What is PCOS/Endo?

PCOS SYMPTOMS, as defined here

Symptoms of PCOS may begin shortly after puberty, but can also develop during the later teen years and early adulthood. Because symptoms may be attributed to other causes or go unnoticed, PCOS may go undiagnosed for some time.

Women with PCOS typically have irregular or missed periods as a result of not ovulating. Although some women may develop cysts on their ovaries, many women do not. ( My last ultrasound showed 30+ cysts on each ovary)

Other symptoms include:

  • Weight gain. About half of women with PCOS will have weight gain and obesity that is difficult to manage. ( This is a huge struggle with me and I think I have found a diet to help with it, will link post later)
  • Fatigue. Many women with PCOS report increased fatigue and low energy. Related issues such as poor sleep may contribute to the feeling of fatigue. ( I work overnights and am ALWAYS tired or in pain)
  • Unwanted hair growth (also known as hirsutism). Areas affected by excess hair growth may include the face, arms, back, chest, thumbs, toes, and abdomen. Hirsutism  related to PCOS is due to hormonal changes in androgens. ( UGH! This is so embarrassing!)
  • Thinning hair on the head. Hair loss related to PCOS may increase in middle age. (This is starting as I am 35 this year)
  • Infertility. PCOS is a leading cause of female infertility. However, not every woman with PCOS is the same. Although some women may need the assistance of fertility treatments, others are able to conceive naturally. ( I was able to conceive naturally 2 times and have 1 living son) 
  • Acne. Hormonal changes related to androgens can lead to acne problems. Other skin changes such as the development of skin tags and darkened patches of skin are also related to PCOS. ( I haven’t had this issue, so far anyway)
  • Mood changes. Having PCOS can increase the likelihood of mood swings, depression, and anxiety. ( Most definitely have these issues but am learning to manage them)
  • Pelvic pain. Pelvic pain may occur with periods, along with heavy bleeding. It may also occur when a woman isn’t bleeding. ( I have lots of pain, usually related to a big cyst or just prior to having a cycle)
  • Headaches. Hormonal changes prompt headaches. (Thankfully I don’t have issues with this)
  • Sleep problems. Women with PCOS often report problems such as insomnia or poor sleep. There are many factors that can affect sleep, but PCOS has been linked to a sleep disorder called sleep apnea.  With sleep apnea, a person will stop breathing for short periods of time during sleep. ( I snore, lol, and I do have issues with insomnia)

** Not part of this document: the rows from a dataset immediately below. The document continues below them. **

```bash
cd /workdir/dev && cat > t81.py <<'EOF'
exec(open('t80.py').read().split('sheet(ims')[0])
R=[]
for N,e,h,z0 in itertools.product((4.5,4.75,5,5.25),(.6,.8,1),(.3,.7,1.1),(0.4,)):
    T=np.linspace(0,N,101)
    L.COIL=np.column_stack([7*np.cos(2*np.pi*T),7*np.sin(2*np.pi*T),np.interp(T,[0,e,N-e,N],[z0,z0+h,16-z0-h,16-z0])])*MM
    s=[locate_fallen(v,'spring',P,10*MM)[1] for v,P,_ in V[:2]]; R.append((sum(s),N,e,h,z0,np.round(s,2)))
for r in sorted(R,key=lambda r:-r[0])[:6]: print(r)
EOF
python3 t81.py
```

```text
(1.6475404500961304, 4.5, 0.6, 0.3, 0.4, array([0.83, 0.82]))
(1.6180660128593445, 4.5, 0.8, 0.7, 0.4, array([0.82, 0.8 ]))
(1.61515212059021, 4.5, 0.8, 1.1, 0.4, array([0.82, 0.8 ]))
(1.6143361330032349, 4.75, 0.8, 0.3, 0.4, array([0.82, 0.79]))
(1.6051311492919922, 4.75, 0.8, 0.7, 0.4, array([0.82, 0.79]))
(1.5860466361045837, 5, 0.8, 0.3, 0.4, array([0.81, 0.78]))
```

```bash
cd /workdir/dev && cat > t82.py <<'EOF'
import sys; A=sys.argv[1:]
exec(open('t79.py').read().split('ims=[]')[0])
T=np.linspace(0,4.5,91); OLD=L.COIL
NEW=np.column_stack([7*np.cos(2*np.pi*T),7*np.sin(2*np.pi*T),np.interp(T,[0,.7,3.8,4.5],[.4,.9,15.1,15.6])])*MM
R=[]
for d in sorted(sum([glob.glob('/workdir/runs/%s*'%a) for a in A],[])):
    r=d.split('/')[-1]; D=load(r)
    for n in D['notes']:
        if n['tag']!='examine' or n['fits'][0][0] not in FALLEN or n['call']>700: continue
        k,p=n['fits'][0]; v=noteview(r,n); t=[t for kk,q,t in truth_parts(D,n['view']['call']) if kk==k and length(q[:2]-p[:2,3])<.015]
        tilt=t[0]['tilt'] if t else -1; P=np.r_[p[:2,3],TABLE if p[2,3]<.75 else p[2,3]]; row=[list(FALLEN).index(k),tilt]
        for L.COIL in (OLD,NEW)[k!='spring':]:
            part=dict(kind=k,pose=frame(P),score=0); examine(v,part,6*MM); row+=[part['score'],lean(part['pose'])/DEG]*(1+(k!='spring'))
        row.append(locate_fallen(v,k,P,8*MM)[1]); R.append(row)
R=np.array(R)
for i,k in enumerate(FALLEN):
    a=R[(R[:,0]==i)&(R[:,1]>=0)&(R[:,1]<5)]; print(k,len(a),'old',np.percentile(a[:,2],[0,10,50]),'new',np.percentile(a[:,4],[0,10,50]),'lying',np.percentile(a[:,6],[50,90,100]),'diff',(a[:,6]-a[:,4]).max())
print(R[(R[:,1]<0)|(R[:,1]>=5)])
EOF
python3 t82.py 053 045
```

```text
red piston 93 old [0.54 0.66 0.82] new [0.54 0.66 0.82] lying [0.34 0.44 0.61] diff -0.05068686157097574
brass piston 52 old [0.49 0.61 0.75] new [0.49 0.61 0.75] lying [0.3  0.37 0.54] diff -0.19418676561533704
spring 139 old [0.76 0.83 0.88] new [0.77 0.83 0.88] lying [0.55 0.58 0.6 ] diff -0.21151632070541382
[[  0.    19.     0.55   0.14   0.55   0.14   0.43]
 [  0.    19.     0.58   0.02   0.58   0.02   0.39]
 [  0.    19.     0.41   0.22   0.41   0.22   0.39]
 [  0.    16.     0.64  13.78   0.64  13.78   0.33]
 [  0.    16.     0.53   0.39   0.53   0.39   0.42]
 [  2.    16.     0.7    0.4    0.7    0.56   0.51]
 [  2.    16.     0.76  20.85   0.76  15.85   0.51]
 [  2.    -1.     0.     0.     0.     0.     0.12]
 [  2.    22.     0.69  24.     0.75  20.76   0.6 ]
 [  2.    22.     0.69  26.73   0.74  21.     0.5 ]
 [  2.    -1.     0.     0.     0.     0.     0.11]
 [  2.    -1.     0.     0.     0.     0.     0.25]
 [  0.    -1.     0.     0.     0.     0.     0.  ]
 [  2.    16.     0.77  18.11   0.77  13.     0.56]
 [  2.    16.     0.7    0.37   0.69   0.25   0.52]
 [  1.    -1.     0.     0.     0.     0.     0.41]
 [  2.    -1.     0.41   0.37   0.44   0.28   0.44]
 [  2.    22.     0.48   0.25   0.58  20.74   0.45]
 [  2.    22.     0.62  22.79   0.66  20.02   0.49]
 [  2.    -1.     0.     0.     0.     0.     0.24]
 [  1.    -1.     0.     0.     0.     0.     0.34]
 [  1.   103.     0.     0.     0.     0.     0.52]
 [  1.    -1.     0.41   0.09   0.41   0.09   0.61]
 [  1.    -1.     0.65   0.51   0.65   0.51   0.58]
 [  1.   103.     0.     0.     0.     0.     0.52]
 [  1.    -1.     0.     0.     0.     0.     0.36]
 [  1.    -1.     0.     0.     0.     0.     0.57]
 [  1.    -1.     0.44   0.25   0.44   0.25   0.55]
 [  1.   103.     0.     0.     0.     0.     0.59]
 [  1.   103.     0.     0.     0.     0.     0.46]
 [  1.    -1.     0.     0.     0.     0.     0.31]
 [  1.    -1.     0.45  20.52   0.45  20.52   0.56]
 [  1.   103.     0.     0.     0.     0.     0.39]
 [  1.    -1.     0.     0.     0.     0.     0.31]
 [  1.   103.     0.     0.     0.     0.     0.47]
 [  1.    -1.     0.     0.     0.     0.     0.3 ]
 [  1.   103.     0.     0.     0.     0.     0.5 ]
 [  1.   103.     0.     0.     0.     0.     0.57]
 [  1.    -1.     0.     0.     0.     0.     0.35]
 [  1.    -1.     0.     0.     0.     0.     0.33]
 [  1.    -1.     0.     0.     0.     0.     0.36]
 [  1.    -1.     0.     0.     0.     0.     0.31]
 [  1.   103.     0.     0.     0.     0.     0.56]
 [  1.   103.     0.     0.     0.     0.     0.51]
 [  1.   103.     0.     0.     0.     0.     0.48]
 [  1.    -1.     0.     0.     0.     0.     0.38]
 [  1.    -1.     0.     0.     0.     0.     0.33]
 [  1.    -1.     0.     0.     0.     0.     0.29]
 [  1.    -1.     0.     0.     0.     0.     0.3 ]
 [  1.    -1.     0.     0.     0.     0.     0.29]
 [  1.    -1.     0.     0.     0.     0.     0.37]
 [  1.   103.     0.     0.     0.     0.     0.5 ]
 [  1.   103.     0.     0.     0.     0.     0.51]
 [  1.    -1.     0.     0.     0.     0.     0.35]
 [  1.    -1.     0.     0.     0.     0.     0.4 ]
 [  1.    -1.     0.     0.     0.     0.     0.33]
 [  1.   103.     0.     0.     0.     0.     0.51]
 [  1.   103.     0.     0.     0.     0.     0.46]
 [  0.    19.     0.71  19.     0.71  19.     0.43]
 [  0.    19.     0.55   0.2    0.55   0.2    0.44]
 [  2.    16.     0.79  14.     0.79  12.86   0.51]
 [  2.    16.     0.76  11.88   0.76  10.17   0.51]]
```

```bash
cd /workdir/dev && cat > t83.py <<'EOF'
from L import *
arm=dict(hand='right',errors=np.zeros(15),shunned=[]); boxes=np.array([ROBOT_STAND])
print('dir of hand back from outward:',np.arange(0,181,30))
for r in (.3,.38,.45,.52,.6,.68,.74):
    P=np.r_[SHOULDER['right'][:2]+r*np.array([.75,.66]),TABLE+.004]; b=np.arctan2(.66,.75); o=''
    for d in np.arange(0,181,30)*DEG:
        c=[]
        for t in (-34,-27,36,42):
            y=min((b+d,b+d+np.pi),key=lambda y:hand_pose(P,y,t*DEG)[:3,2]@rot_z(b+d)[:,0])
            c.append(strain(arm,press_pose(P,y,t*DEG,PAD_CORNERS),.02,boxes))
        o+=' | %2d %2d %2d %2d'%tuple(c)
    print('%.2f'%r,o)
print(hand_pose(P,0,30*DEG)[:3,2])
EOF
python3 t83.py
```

Endometriosis as defined here

Endometriosis, sometimes called “endo,” is a common health problem in women. It gets its name from the word endometrium, the tissue that normally lines the uterus or womb. Endometriosis happens when this tissue grows outside of your uterus and on other areas in your body where it doesn’t belong.

Most often, endometriosis is found on the:

  • Ovaries
  • Fallopian tubes
  • Tissues that hold the uterus in place
  • Outer surface of the uterus

Other sites for growths can include the vagina, cervix, vulva, bowel, bladder, or rectum. Rarely, endometriosis appears in other parts of the body, such as the lungs, brain, and skin.

Symptoms of endometriosis can include:

  • Pain. This is the most common symptom. Women with endometriosis may have many different kinds of pain. These include:
    • Very painful menstrual cramps. The pain may get worse over time. ( Yes, when I do have a cycle)
    • Chronic (long-term) pain in the lower back and pelvis (Check! I don’t remember a time that I have not had pain)
    • Pain during or after sex. This is usually described as a “deep” pain and is different from pain felt at the entrance to the vagina when penetration begins. ( I don’t have this pain since having my appendix removed several years ago)
    • Intestinal pain ( Yes, especially close to my cycle)
    • Painful bowel movements or pain when urinating during menstrual periods. In rare cases, you may also find blood in your stool or urine. ( Yep 🙁 )
  • Bleeding or spotting between menstrual periods. This can be caused by something other than endometriosis. If it happens often, you should see your doctor. (No, thank goodness!)
  • Infertility, or not being able to get pregnant. ( I was able to get pregnant but it wasn’t easy!)
  • Stomach (digestive) problems. These include diarrhea, constipation, bloating, or nausea, especially during menstrual periods. ( Oh yeah, all of this!)